Pour les soixante ans de Karlheinz Stockhausen dont il fut l'élève, Wolfgang Rihm a écrit une œuvre pour chœur et ensemble instrumental sur l'une des Illuminations d'Arthur Rimbaud : Départ. Cette pièce est écrite pour 22 musiciens, un chœur chanté et un chœur parlé (en français).
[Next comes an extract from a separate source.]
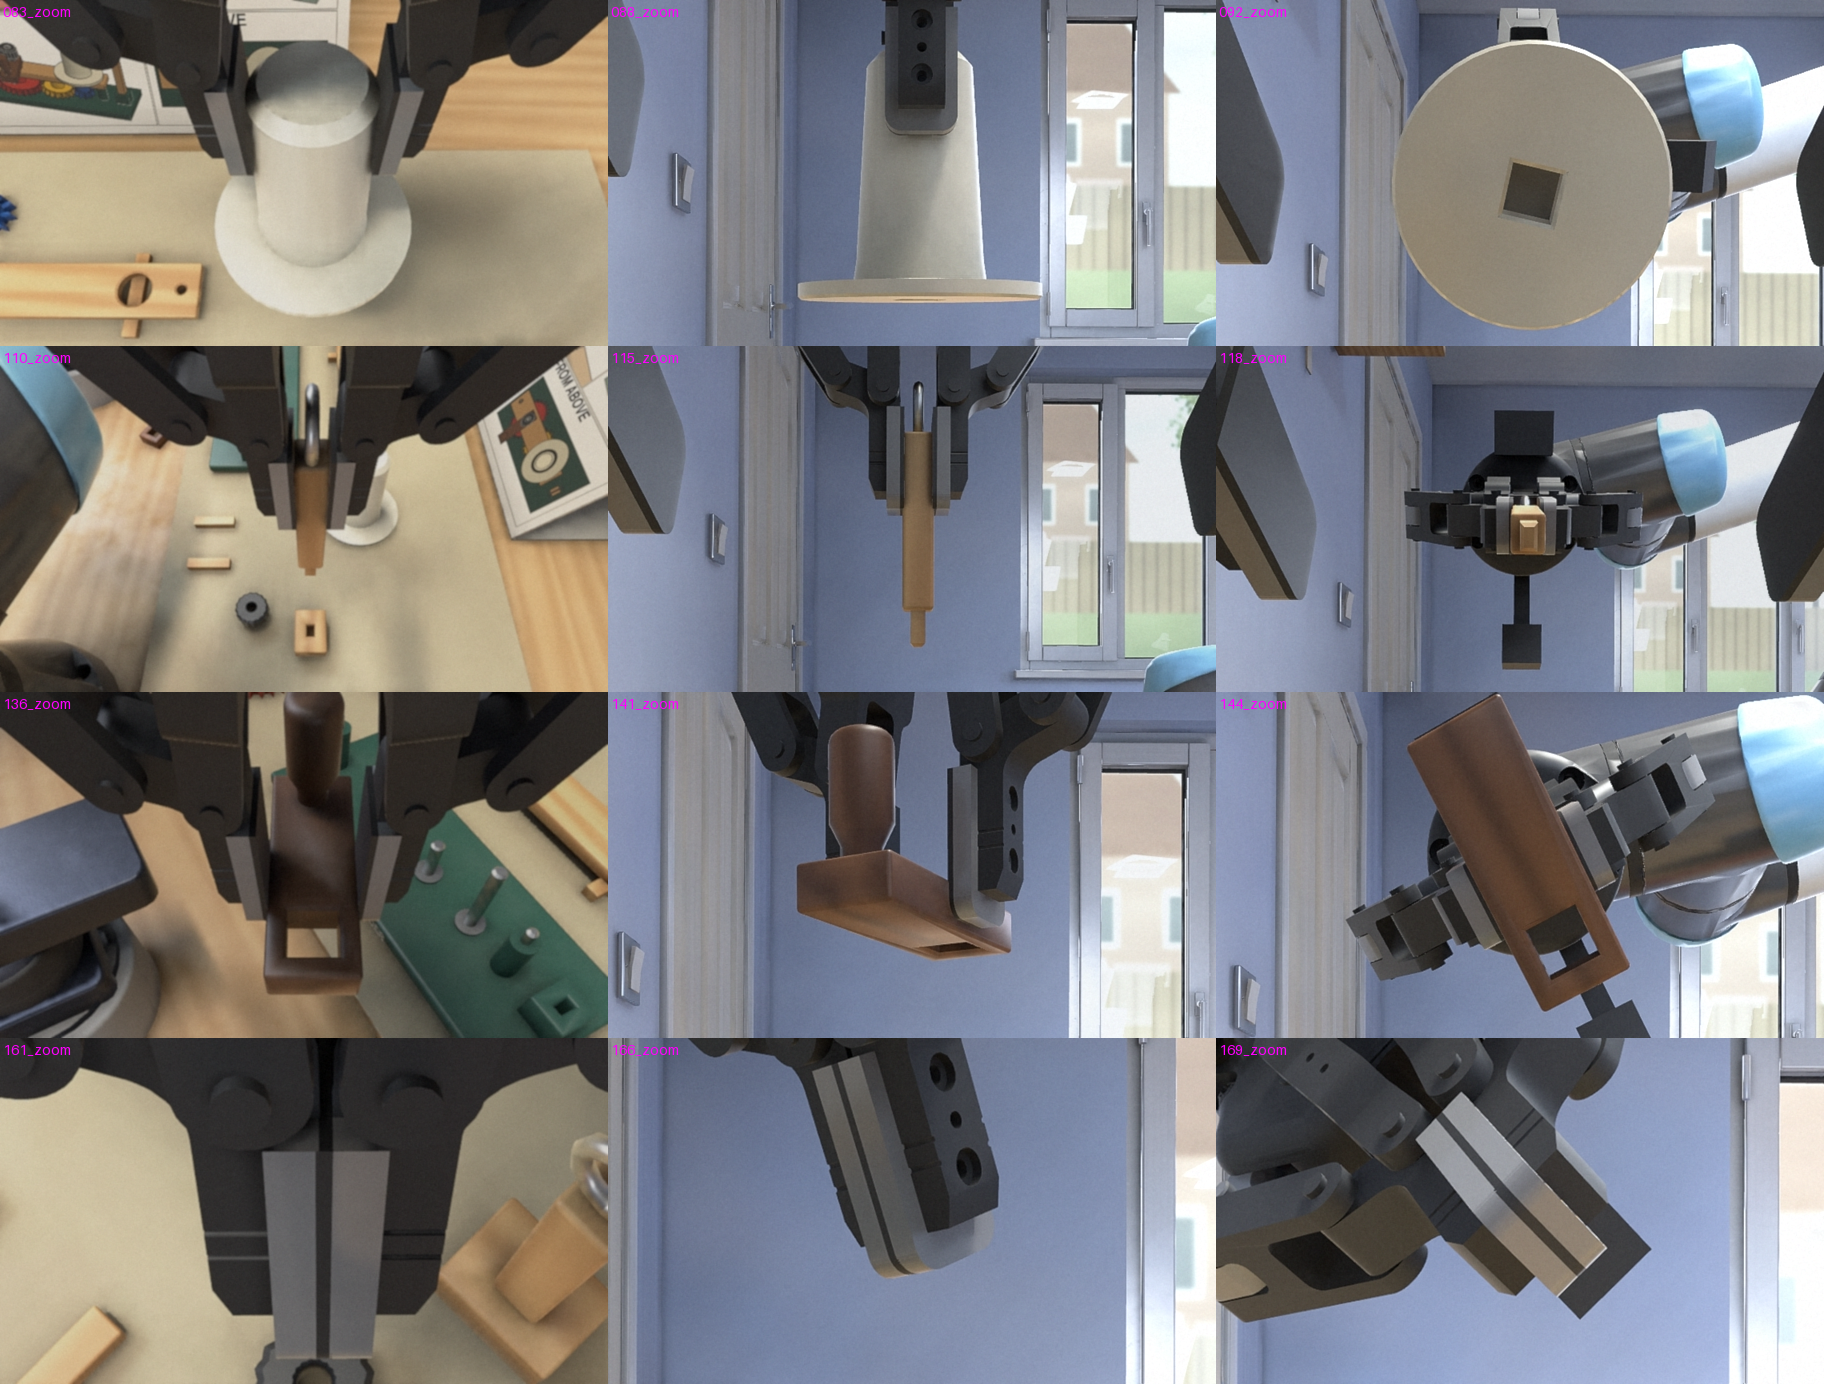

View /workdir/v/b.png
Musiciens que l'on entend rarement ensemble car Rihm met beaucoup de science à les introduire peu à peu (harpe, piano, orgue, percussion peau et bois ; puis le chœur, les cuivres, les cordes et enfin les bois) sans que jamais l'on ait l'impression d'un épaississement de la matière orchestrale malgré l'augmentation du nombre des instruments, ni même d'une progression d'intensité tant les silences, les ruptures, les percussions étouffées et les pianissimi semblent ici chanter plus fort que la musique.
Lenz, Artaud, Hölderlin, Nietzsche, Rimbaud : poètes des visions, de la folie, du fragment, sont les principaux inspirateurs de l'œuvre de Wolfgang Rihm. En choisissant Départ — adieu aux rumeurs de la vie et aux visions de l'adolescence, bref poème en prose sans nostalgie où Rimbaud convoque une dernière fois ses souvenirs un an à peine avant son départ définitif, hors la poésie, vers l'Afrique — Rihm confirme encore une fois que son intérêt se porte toujours vers cet instant où la raison s'exile dans la folie et la sagesse dans l'aventure. Que sa musique, toujours en instance de rupture d'avec le néo-romantisme, est creusée par ces silences, interruptions, ces dernières rumeurs et visions avant l'absence à venir, qui en érodent les rythmes incantatoires, en aérent la trame orchestrale, suspendent cette musique entre les couleurs du passé et les sonorités futures, le déjà-entendu et l'inouï, les réminiscences et l'inconnu.
Marc Texier.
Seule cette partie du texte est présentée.